Filmin bir sahnesinde Samuel’in bir kitap projesi için ortam seslerini kaydettiğini, bu kayıtlar üzerinden gerçekçi diyaloglarla bir metin oluşturup yayınevine gönderdiğini öğreniriz. Ancak yayınevi Samuel’in bu projesinden hoşlanmaz. Bunun nedeni de yine filmin meta-kurmaca düzlemiyle ilişki içindedir. Çünkü dağınık gerçekliği eğip bükmeden, belli bir düzene sokup kurgulamadan kurgusal bir metin yazmak imkansızdır ve ikna edici değildir. 

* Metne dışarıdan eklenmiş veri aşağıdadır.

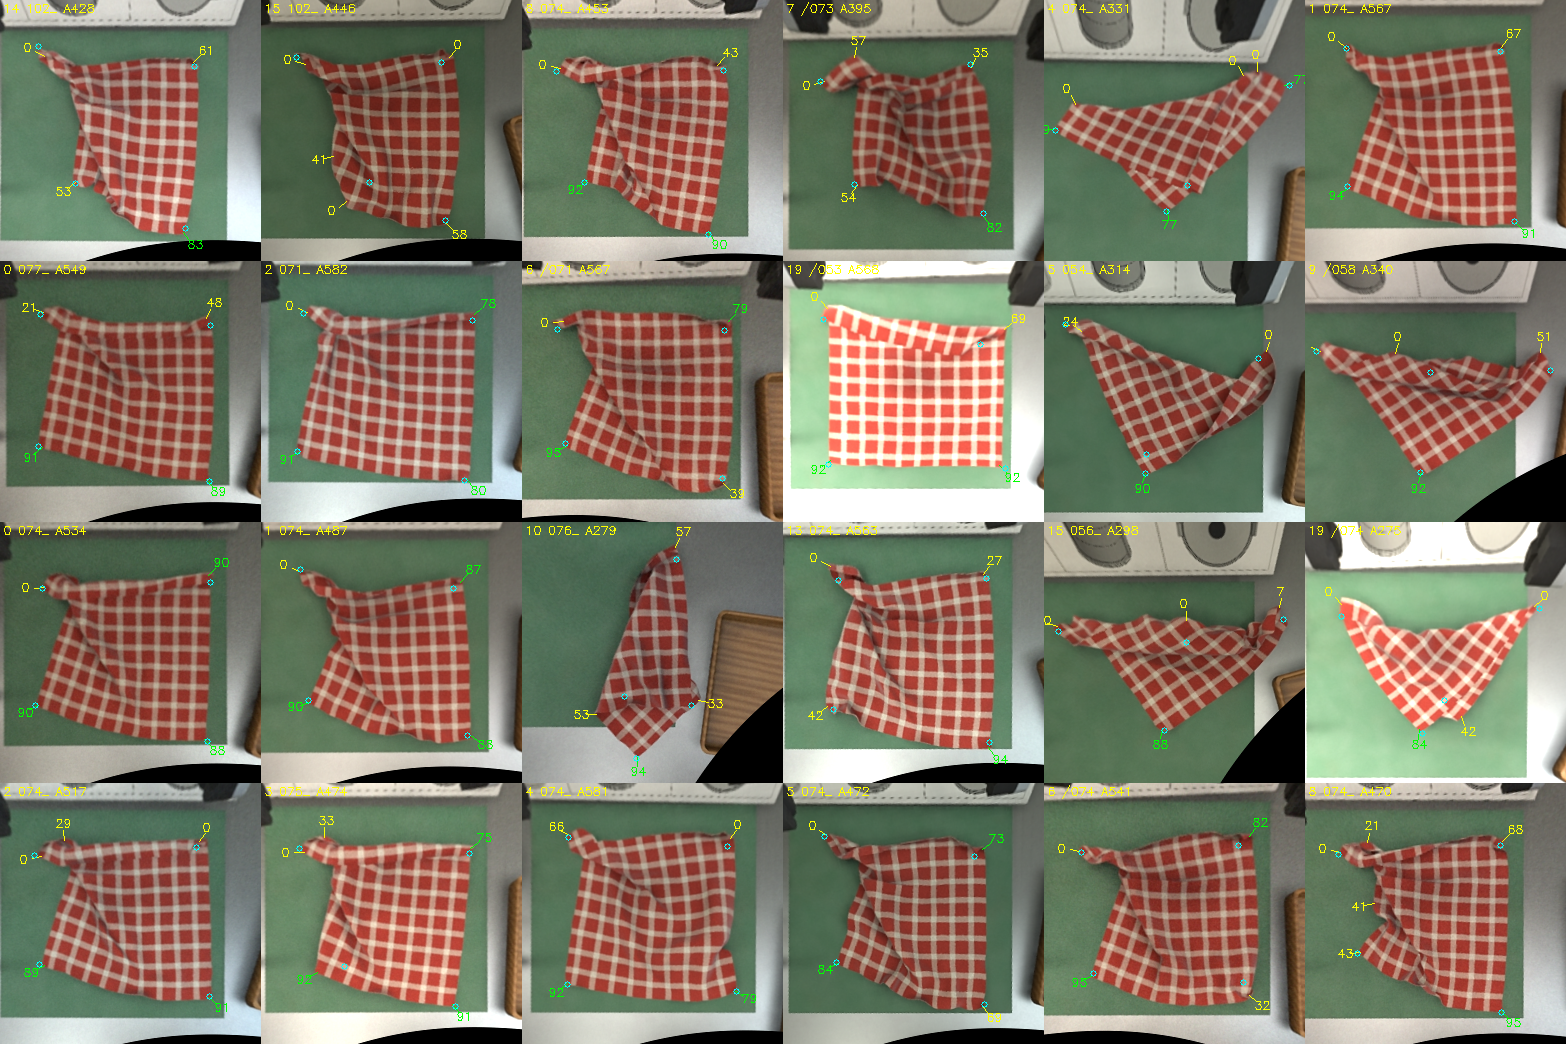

Gerçekliğin büyük bir çukurun içine düştüğü dünyamızda doğruyu ve yanlışı nasıl ayırt edebileceğimizi tartışır Bir Düşüşün Anatomisi. Kurmaca, gerçeğin zıttı olarak görünür. Oysa gerçeğin zıttı yalandır. Gerçekten ayrılmadan ama düzenli bir gerçeklik sunan kurmacalara da güvenerek, hakikati nedensellik bağlarıyla örülmüş kurmaca dünyaların içinden bulup çıkarabileceğimizi gösterir.

Yararlanılan Kaynaklar:

*Aristoteles, Poetika.

*Beliz Güçbilmez, Anne Ben Düştüm mü?